Wärme-Verbrauch in Jena deutlich unter Bundesdurchschnitt

Heute, 20 Jahre später, antwortet die Stadt auf eine Umfrage von MDR THÜRINGEN zum kommunalen Energiemanagement: "Der Erfolg dieser Maßnahmen zeigt sich unter anderem in einer Reduzierung der Wärmeverbräuche um 21 Prozent gegenüber 2008. Unsere Schulgebäude verbrauchen im Schnitt 22 Prozent weniger Energie pro Quadratmeter und Jahr als der bundesweite Durchschnitt. Bei Verwaltungsgebäuden liegen wir 15 Prozent unter dem angeführten Durchschnitt."

Kommunales Energiemanagement wirkt - wenn es richtig gemacht wird. Seit zehn Jahren engagieren sich die Thüringer Energie- und Greentec-Agentur ThEGA und die Klimastiftung Jena-Thüringen für Kompetenz in diesem Bereich. Der Gemeinde- und Städtebund Thüringen hat registriert, dass inzwischen 27 Energiemanager die von der ThEGA angebotene Ausbildung absolviert haben.

Geld vom Land für ausgebildete Manager

MDR THÜRINGEN hat jetzt in den 18 Thüringer Städten mit mehr als 20.000 Einwohnern nachgefragt: Haben Sie einen Klimaschutz- oder Energiemanager?

Rudolstadt, Gera, Eisenach, Nordhausen, Erfurt, Jena, Sonneberg und Weimar antworteten mit "ja". Altenburg, Saalfeld, und Suhl schaffen gerade eine Stelle dafür oder haben sie schon ausgeschrieben. Auch Ilmenau, wo man bisher auf die Zusammenarbeit mit dem Klimamanager des Ilm-Kreises gebaut hat.

Das Land Thüringen versucht, es den Städten, Gemeinden und Landkreisen leicht zu machen: Die können das landeseigene Förderprogramm "Klima Invest - Kommunale Klimaschutz- und Klimafolgenanpassungsmaßnahmen" nutzen und sich für drei Jahre bis zu 60 Prozent der Personalkosten für einen Klimaschutzmanager fördern lassen.

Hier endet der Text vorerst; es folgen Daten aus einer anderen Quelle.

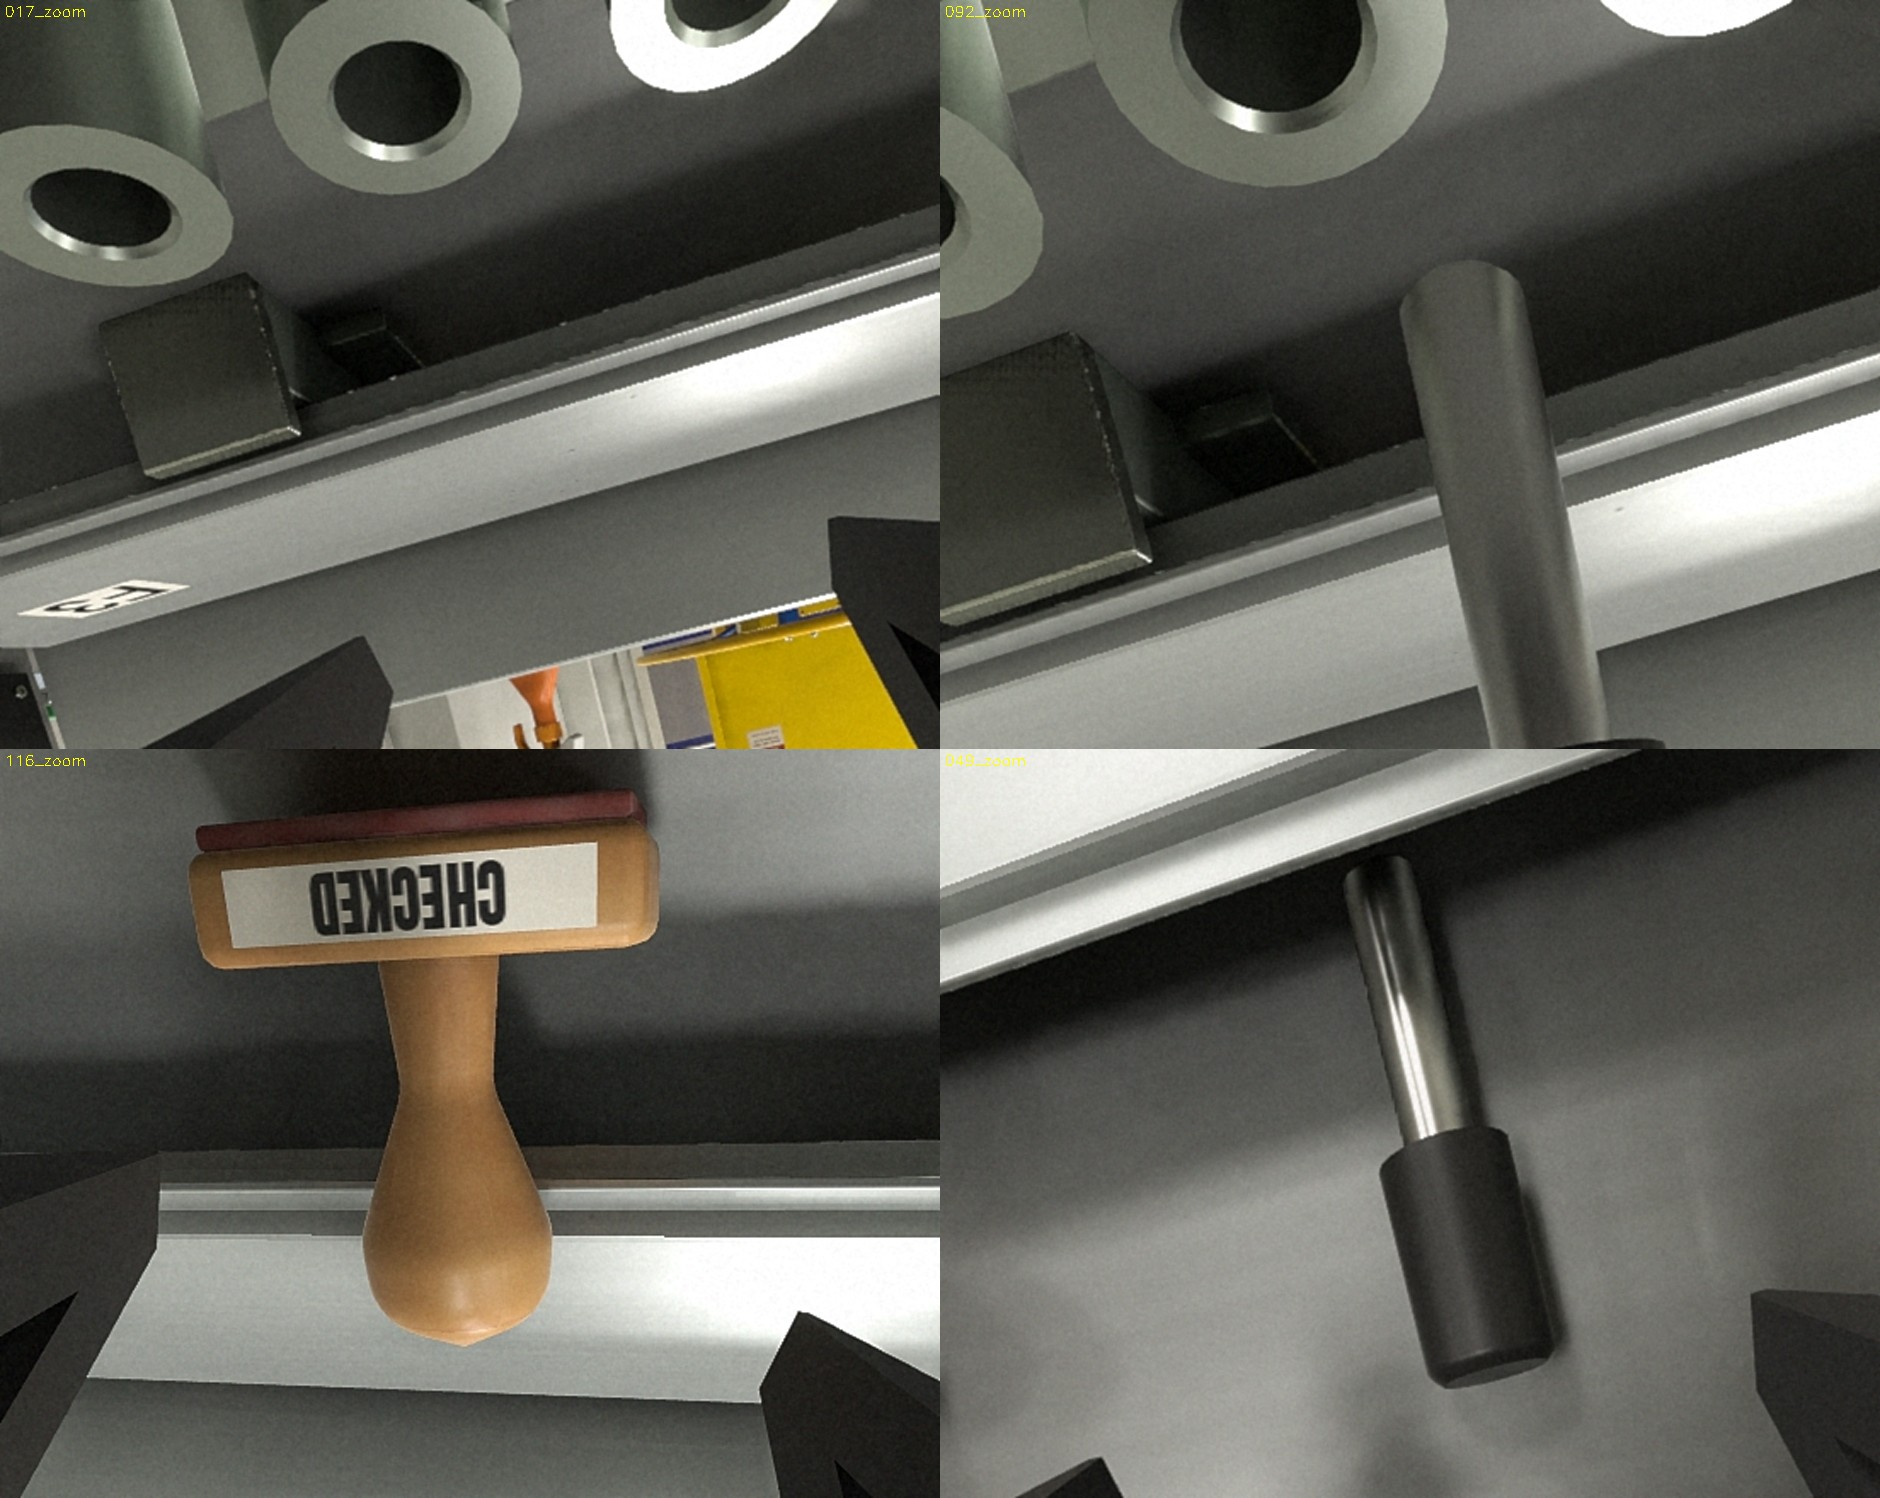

Städten ohne Energiemanagement läuft die Zeit davon

Das Beispiel Jena zeigt: Nachhaltiger Klimaschutz durch Energieeffizienz braucht Zeit. Zeit haben die Kommunen im Moment aber nicht. Die bevorstehenden Preissteigerungen zwingen zu schnellen Entscheidungen. Und deshalb lautet eine typische Antwort auf die Frage, wie in den kommunalen Einrichtungen Energie eingespart werden soll, zum Beispiel so:

"Die Stadt Altenburg ist angehalten auf Grund der aktuellen Entwicklungen am Energie- und Gasmarkt die Verbrauchsgewohnheiten in jeglichen Bereichen der Stadtverwaltung auf den Prüfstand zu stellen. Aus diesem Grund werden derzeit in allen Bereichen der Verwaltung geeignete Maßnahmen aufgelistet, die in einem 'Konzept zur Minderung der finanziellen Belastungen für die Stadt Altenburg in Folge der Marktpreisentwicklungen im Energie- und Gassektor und der vorbereitenden Absicherung drohender Versorgungslücken' zusammengetragen werden. Der Konzeptentwurf soll Ende August fertig sein, dann wird festgelegt, welche Maßnahmen wann umgesetzt werden. Das angestrebte Ziel ist es, mindestens 20 Prozent der aktuellen Verbräuche einzusparen."

Kurzfristiges Sparen auf Kosten von Komfort und Wohlgefühl

Kurzfristig will Altenburg die technischen Anlagen zur Energieversorgung in den kommunalen Einrichtungen abklopfen auf Sparpotential und sie gegebenenfalls austauschen. Und rechnet vor, was die Absenkung der Raumtemperatur in den stadteigenen Gebäuden bringen würde: Um zwei Grad Celsius - zwölf Prozent Ersparnis.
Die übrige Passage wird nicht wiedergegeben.